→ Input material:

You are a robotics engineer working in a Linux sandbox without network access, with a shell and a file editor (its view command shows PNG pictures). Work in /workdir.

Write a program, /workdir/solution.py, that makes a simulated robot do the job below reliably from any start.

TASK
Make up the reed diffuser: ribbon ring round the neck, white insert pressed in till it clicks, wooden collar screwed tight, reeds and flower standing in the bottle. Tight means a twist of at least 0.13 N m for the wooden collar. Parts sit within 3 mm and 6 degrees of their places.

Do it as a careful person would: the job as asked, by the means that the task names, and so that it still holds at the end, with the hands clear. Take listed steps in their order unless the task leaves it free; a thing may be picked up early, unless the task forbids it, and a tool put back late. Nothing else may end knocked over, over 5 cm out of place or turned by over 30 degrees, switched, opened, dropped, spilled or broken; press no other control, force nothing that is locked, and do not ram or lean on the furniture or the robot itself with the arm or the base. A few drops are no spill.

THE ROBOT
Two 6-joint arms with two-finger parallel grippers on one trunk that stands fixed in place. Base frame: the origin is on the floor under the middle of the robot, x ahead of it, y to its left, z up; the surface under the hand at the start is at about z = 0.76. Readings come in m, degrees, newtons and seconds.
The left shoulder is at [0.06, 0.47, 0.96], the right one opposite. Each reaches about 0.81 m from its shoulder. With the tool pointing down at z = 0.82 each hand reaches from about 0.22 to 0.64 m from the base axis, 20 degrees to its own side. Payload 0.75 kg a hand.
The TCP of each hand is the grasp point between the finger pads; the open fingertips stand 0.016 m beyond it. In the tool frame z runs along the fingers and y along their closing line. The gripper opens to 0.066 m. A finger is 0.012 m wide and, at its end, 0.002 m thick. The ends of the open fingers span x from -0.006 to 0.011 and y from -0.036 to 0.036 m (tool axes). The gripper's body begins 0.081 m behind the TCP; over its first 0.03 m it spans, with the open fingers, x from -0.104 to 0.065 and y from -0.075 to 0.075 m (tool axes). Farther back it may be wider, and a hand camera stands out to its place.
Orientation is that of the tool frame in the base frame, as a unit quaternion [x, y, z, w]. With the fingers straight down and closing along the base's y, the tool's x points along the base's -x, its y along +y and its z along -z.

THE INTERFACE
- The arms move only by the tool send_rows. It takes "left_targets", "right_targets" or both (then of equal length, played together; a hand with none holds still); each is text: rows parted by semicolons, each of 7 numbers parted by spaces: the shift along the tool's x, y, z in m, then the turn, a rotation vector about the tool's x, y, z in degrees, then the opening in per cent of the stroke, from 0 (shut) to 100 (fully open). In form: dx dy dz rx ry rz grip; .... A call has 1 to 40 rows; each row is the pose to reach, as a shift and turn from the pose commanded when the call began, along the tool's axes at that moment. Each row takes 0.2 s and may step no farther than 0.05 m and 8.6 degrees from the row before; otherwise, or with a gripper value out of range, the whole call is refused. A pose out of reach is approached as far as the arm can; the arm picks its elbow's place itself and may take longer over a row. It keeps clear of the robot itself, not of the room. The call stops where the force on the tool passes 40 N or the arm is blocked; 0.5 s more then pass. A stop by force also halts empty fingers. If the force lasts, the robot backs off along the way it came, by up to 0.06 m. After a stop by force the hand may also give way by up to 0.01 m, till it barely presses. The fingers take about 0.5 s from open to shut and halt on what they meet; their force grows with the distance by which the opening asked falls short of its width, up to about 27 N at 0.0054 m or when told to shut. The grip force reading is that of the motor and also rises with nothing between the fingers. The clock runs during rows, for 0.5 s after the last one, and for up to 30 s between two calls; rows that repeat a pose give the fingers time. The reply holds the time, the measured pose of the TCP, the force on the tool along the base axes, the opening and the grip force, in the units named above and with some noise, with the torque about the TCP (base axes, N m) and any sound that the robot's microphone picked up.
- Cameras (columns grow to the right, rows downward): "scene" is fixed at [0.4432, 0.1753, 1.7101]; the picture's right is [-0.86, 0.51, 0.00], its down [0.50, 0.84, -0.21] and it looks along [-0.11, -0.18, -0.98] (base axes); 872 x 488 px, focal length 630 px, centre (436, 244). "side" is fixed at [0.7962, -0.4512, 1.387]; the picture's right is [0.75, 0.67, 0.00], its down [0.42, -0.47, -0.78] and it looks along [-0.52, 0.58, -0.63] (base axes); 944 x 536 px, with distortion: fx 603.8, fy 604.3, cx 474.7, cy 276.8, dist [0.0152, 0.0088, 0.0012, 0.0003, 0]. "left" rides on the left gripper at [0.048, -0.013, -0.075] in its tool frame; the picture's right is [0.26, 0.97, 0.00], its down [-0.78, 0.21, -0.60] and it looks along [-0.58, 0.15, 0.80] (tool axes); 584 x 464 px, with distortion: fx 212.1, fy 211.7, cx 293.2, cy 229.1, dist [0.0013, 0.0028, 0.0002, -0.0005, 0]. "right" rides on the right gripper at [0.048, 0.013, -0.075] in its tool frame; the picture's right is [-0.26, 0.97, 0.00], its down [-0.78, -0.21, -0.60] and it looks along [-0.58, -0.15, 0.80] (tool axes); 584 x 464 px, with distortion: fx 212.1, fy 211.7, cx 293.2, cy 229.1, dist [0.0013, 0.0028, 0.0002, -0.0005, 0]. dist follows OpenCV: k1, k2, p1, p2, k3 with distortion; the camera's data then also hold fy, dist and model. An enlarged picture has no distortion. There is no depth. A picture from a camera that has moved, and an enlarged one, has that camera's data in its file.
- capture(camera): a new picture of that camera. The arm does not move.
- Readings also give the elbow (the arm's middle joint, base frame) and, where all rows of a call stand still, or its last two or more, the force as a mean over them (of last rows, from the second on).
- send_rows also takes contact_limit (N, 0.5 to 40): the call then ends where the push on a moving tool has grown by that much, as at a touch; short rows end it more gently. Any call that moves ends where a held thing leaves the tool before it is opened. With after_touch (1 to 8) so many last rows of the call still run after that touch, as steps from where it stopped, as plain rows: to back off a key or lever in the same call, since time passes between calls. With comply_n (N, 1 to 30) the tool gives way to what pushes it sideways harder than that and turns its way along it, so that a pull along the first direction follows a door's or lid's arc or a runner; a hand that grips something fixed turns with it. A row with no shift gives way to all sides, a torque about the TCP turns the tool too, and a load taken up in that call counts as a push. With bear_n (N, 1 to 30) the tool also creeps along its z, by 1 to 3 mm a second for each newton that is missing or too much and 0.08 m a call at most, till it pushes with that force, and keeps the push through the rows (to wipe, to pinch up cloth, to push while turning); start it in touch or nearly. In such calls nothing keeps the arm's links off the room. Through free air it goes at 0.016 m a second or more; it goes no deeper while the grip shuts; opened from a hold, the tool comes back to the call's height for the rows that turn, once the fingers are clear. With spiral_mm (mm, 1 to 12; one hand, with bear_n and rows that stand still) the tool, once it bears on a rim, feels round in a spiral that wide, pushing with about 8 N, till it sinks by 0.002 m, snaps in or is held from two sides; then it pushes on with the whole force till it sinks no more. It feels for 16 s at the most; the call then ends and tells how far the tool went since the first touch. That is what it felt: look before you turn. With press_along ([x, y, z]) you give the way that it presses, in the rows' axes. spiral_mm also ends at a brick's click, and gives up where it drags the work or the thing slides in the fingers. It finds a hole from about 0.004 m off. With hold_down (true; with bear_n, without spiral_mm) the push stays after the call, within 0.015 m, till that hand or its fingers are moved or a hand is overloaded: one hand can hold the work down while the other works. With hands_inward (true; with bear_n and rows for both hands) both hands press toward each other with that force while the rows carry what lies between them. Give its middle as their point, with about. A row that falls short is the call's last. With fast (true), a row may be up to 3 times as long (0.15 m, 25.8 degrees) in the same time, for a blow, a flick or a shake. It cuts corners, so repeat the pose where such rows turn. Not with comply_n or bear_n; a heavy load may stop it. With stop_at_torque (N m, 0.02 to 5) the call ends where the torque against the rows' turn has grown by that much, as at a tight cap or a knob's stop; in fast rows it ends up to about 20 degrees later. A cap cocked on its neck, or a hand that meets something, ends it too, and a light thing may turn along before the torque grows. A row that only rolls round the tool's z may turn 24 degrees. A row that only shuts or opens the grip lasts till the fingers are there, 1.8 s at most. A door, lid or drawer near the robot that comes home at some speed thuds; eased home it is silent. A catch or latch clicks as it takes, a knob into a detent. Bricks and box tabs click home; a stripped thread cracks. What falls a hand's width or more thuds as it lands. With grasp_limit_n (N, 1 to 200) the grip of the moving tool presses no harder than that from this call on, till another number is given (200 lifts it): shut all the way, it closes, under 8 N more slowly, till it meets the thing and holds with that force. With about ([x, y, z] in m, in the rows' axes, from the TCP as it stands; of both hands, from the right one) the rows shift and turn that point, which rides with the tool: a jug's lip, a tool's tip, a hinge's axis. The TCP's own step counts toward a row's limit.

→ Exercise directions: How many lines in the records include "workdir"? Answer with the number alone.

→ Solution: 2